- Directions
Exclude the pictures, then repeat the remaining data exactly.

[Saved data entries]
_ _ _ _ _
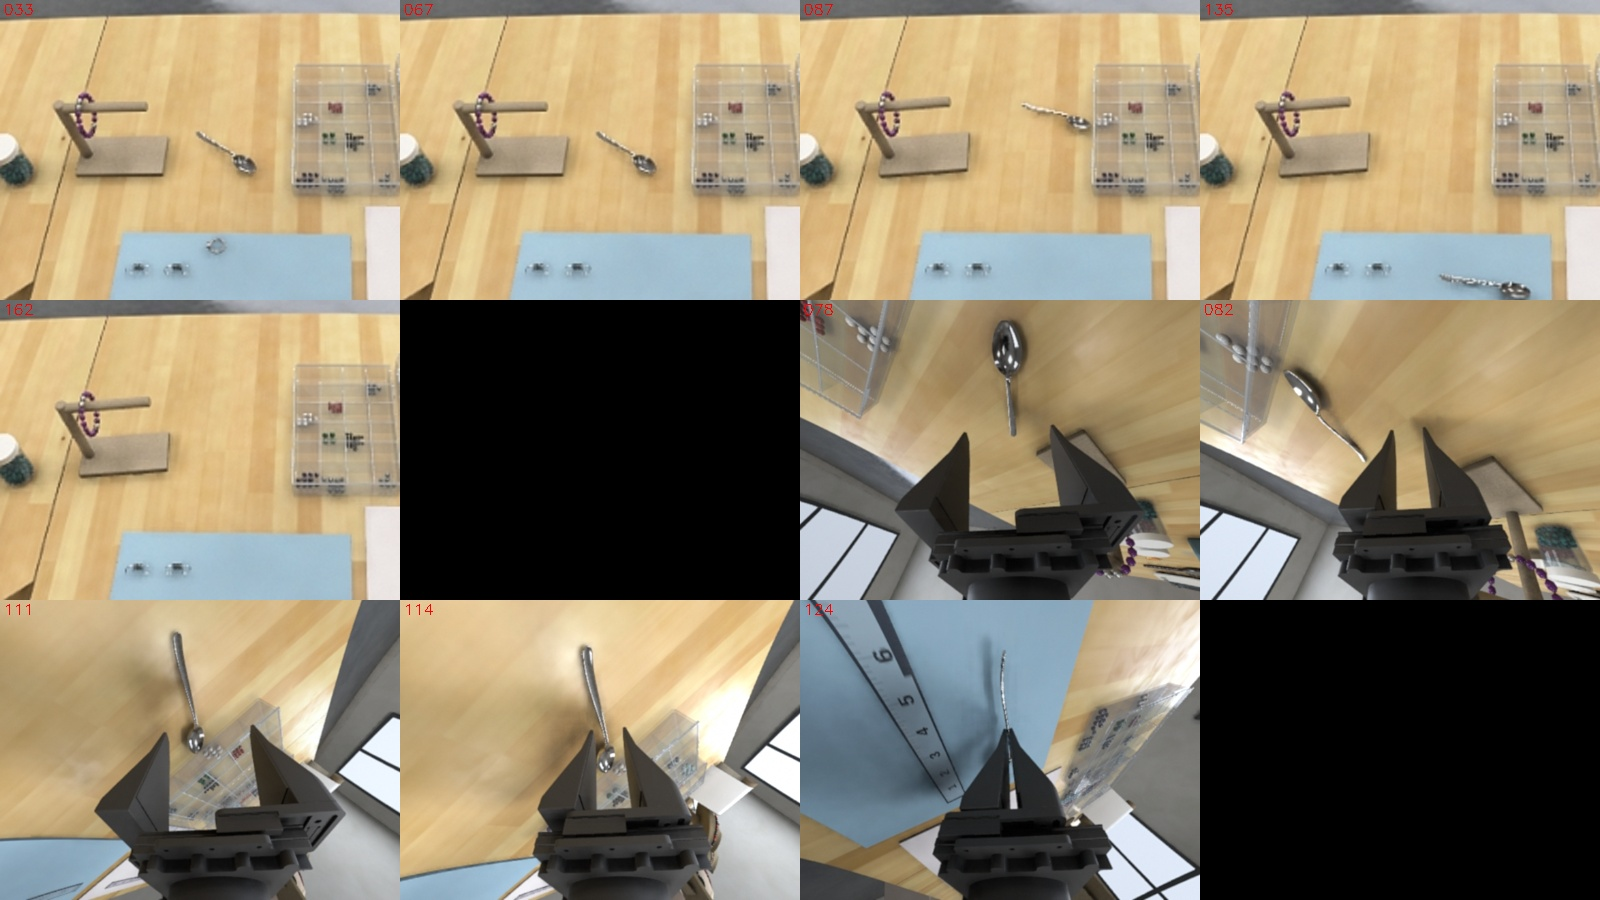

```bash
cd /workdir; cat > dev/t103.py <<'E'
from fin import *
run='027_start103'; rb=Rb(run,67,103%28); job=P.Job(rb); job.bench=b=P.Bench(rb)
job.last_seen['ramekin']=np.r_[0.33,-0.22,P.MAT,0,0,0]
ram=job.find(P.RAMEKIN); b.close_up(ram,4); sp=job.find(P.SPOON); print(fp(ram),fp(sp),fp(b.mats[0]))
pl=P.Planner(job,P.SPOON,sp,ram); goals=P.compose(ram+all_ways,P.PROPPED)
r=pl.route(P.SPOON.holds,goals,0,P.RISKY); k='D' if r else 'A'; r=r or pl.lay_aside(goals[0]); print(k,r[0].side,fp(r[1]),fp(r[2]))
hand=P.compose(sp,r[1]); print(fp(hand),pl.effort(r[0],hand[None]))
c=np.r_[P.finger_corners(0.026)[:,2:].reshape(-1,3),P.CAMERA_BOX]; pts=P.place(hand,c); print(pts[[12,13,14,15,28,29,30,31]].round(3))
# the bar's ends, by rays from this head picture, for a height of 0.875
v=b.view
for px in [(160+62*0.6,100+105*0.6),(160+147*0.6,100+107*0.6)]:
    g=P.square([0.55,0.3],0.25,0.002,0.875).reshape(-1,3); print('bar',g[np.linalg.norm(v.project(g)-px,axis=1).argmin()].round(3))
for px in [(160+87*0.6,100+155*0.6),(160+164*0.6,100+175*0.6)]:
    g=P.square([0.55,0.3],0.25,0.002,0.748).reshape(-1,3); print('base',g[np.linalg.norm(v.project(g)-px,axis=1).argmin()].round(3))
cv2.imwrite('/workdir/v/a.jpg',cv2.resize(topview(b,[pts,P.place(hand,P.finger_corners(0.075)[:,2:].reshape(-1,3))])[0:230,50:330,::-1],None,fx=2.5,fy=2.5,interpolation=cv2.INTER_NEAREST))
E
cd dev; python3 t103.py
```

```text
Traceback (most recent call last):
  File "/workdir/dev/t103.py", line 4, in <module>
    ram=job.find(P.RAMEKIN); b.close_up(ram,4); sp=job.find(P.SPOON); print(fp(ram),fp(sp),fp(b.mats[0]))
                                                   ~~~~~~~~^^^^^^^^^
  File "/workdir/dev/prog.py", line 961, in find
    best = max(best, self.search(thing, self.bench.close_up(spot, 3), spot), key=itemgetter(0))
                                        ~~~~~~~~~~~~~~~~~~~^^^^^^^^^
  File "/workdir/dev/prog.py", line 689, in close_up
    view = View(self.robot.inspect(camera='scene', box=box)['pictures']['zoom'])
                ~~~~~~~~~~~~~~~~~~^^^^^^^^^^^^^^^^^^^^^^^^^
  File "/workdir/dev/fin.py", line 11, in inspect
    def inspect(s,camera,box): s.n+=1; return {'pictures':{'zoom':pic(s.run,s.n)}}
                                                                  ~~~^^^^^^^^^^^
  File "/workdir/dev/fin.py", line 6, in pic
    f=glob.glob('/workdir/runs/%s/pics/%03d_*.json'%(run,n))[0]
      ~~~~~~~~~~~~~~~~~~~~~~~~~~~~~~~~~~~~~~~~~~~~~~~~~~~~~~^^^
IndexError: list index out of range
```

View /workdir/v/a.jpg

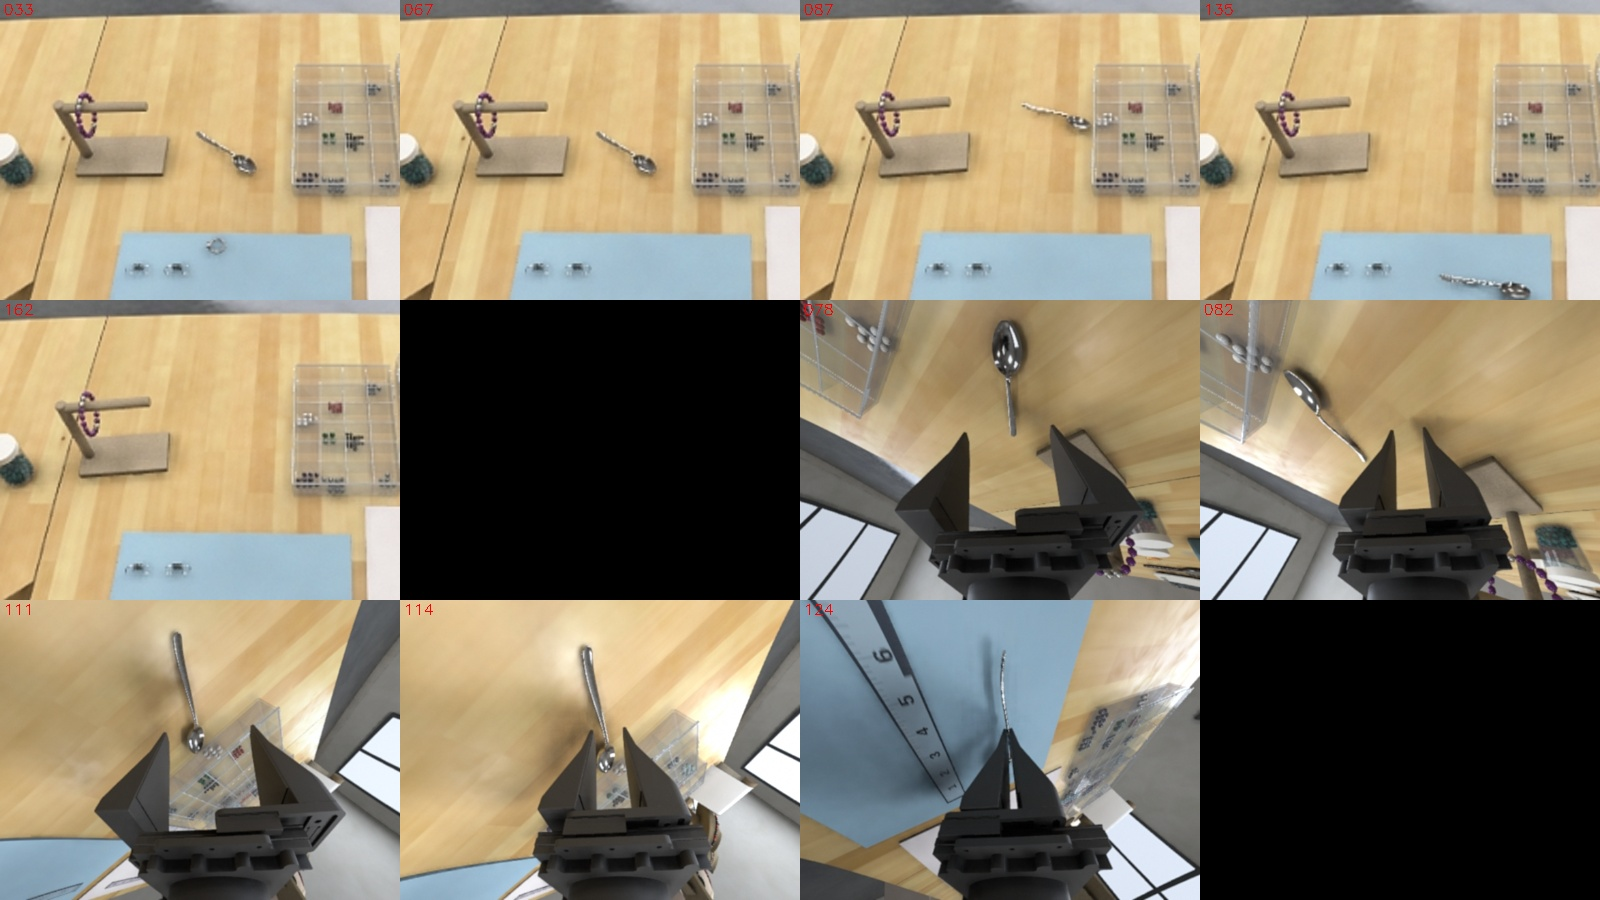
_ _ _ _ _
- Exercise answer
```bash
cd /workdir; cat > dev/t103.py <<'E'
from fin import *
run='027_start103'; rb=Rb(run,67,103%28); job=P.Job(rb); job.bench=b=P.Bench(rb)
job.last_seen['ramekin']=np.r_[0.33,-0.22,P.MAT,0,0,0]
ram=job.find(P.RAMEKIN); b.close_up(ram,4); sp=job.find(P.SPOON); print(fp(ram),fp(sp),fp(b.mats[0]))
pl=P.Planner(job,P.SPOON,sp,ram); goals=P.compose(ram+all_ways,P.PROPPED)
r=pl.route(P.SPOON.holds,goals,0,P.RISKY); k='D' if r else 'A'; r=r or pl.lay_aside(goals[0]); print(k,r[0].side,fp(r[1]),fp(r[2]))
hand=P.compose(sp,r[1]); print(fp(hand),pl.effort(r[0],hand[None]))
c=np.r_[P.finger_corners(0.026)[:,2:].reshape(-1,3),P.CAMERA_BOX]; pts=P.place(hand,c); print(pts[[12,13,14,15,28,29,30,31]].round(3))
# the bar's ends, by rays from this head picture, for a height of 0.875
v=b.view
for px in [(160+62*0.6,100+105*0.6),(160+147*0.6,100+107*0.6)]:
    g=P.square([0.55,0.3],0.25,0.002,0.875).reshape(-1,3); print('bar',g[np.linalg.norm(v.project(g)-px,axis=1).argmin()].round(3))
for px in [(160+87*0.6,100+155*0.6),(160+164*0.6,100+175*0.6)]:
    g=P.square([0.55,0.3],0.25,0.002,0.748).reshape(-1,3); print('base',g[np.linalg.norm(v.project(g)-px,axis=1).argmin()].round(3))
cv2.imwrite('/workdir/v/a.jpg',cv2.resize(topview(b,[pts,P.place(hand,P.finger_corners(0.075)[:,2:].reshape(-1,3))])[0:230,50:330,::-1],None,fx=2.5,fy=2.5,interpolation=cv2.INTER_NEAREST))
E
cd dev; python3 t103.py
```

```text
Traceback (most recent call last):
  File "/workdir/dev/t103.py", line 4, in <module>
    ram=job.find(P.RAMEKIN); b.close_up(ram,4); sp=job.find(P.SPOON); print(fp(ram),fp(sp),fp(b.mats[0]))
                                                   ~~~~~~~~^^^^^^^^^
  File "/workdir/dev/prog.py", line 961, in find
    best = max(best, self.search(thing, self.bench.close_up(spot, 3), spot), key=itemgetter(0))
                                        ~~~~~~~~~~~~~~~~~~~^^^^^^^^^
  File "/workdir/dev/prog.py", line 689, in close_up
    view = View(self.robot.inspect(camera='scene', box=box)['pictures']['zoom'])
                ~~~~~~~~~~~~~~~~~~^^^^^^^^^^^^^^^^^^^^^^^^^
  File "/workdir/dev/fin.py", line 11, in inspect
    def inspect(s,camera,box): s.n+=1; return {'pictures':{'zoom':pic(s.run,s.n)}}
                                                                  ~~~^^^^^^^^^^^
  File "/workdir/dev/fin.py", line 6, in pic
    f=glob.glob('/workdir/runs/%s/pics/%03d_*.json'%(run,n))[0]
      ~~~~~~~~~~~~~~~~~~~~~~~~~~~~~~~~~~~~~~~~~~~~~~~~~~~~~~^^^
IndexError: list index out of range
```

View /workdir/v/a.jpg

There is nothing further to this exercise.